NEW YORK (MainStreet) -- While it's true a smaller percentage of older workers are unemployed compared with young people, the ones who do find themselves out of work may have a harder time finding another position. The problem is twofold, says Ken Budd, the executive editor of AARP The Magazine.
Older workers tend to require higher salaries -- thanks to a career's worth of experience -- than younger workers who are relatively new to the job force, but they're also faced with a job market and skill set that has evolved dramatically during the past few years.
Older workers have a new set of rules to learn when it comes to resume writing and jobseeking.
"The game has changed," Budd said, explaining that older workers don't necessarily need to take a different approach to their job search than their younger counterparts. They just need to acquaint themselves with the rules that have emerged post-recession:
Relevancy trumps age
The biggest question boomers may have when they set out to revamp their resumes is whether they should try to mask their age. The answer, according to our experts, is a bit nuanced.
Boomers shouldn't necessarily downplay their age, but should focus on the skills that matter for the position for which they are applying, according to Carrie Krueger, a job search specialist who runs the
blog. It's a tactic she suggests for younger demographics as well, and it has nothing to do with age.
Of course, when you write a resume with that in mind, your age almost organically starts to take a back seat. Consider, for instance, the fact that you don't have to include the dates in which you got your college degree to communicate the more important fact: You have one.

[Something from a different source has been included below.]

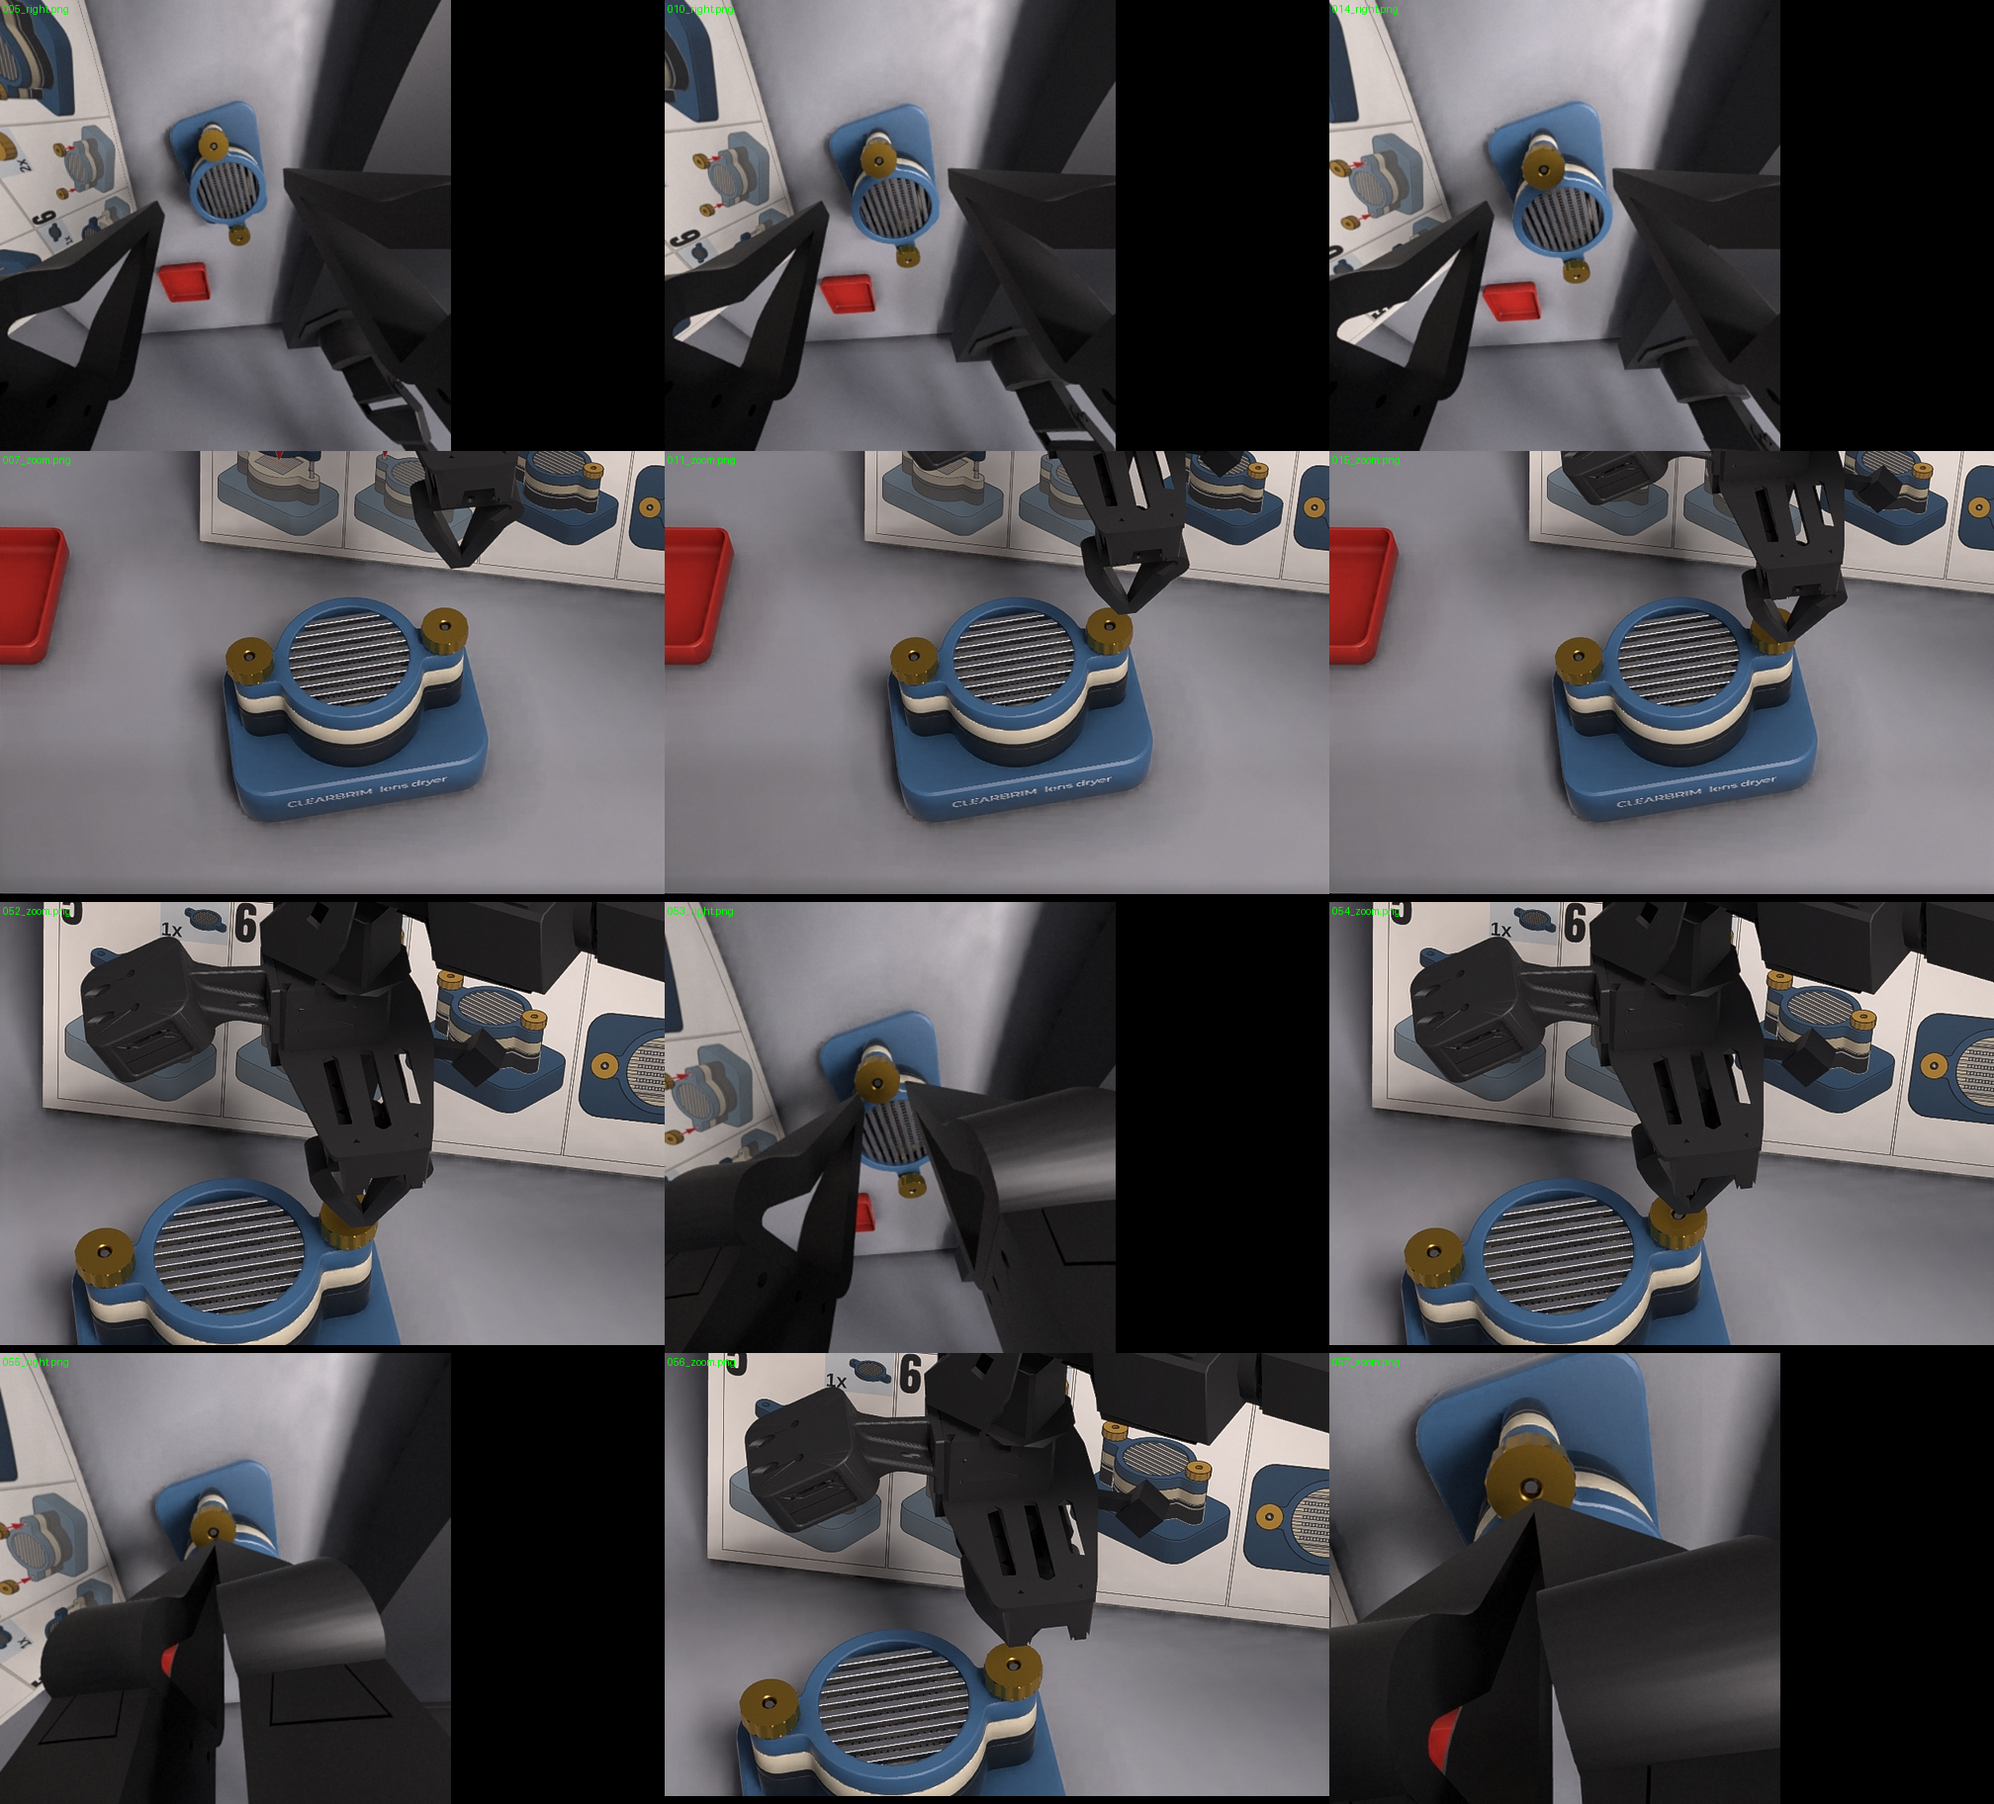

"Your age is not relevant to what you can do," Krueger explains. "Employers are ultimately going to hire the person they feel is best able to solve problems and drive value."
Use an achievement-based resume
To show how they are the best person for the job, boomers who still have a traditional chronological resume should consider switching over to the more modern achievement-based or topical one. While a chronological resume may be a good option for a younger job-seeker, it can make it difficult for a boomer, who has 25-plus years of experience, to convince employers they are on top of current trends.
Budd explains that this is because many employers sometimes default to the idea that "success trumps experience."
"A resume is a sales tool, not a life story," Budd says. He says boomers should keep resumes short (about one to two pages, as opposed to five) and not include every job held during their 20 to 30 years in the work force.
"Years ago, holding onto the job
for a long time was the accomplishment," Krueger agrees. "Now it's all about achievements. You don't want a resume that says 'I've been doing this a long time.' You want a resume that says I am amazing at doing this job right now."
To tailor your resume appropriately, experts suggest refraining from rehashing a list of your duties. Instead, be ready to get very specific.
To illustrate the point, Budd used the example of a football player trying to sell himself. "You wouldn't say 'My skills include throwing a football,'" he says. Instead, you would cite your total yards, your completion percentage and your passer rating.
"You have to find a way to quantify accomplishments," Krueger says. For instance, she suggests replacing the line "I managed a budget" with the statement "I was responsible for balancing an $8.5 million financial plan."
You also may need to rework your resume to tailor it for specific jobs.
"Resumes need to be customized to the exact job you are applying for," Krueger says, suggesting that boomers use the job description to determine what achievements should be included on the page.
Ditch the objective
One thing that you can eliminate entirely is the
"objective" section of the resume
. Krueger says this is because that section tends to outline what a job-seeker wants, which employers often find off-putting, especially if it isn't in line with what they're looking for.
Instead of a statement of objective, Krueger suggests older jobseekers frontload their resumes with a short professional work summary that "encapsulates core competencies" you know the employer is looking for from the job description. This can be done in myriad ways -- as a longer bulleted list of accomplishments, for instance, or conversely, a short list of phrases that best illustrate what you bring to the table.
No matter the route you chose, you need to make sure this summary is chock full of keywords, something Krueger says many boomers fail to do.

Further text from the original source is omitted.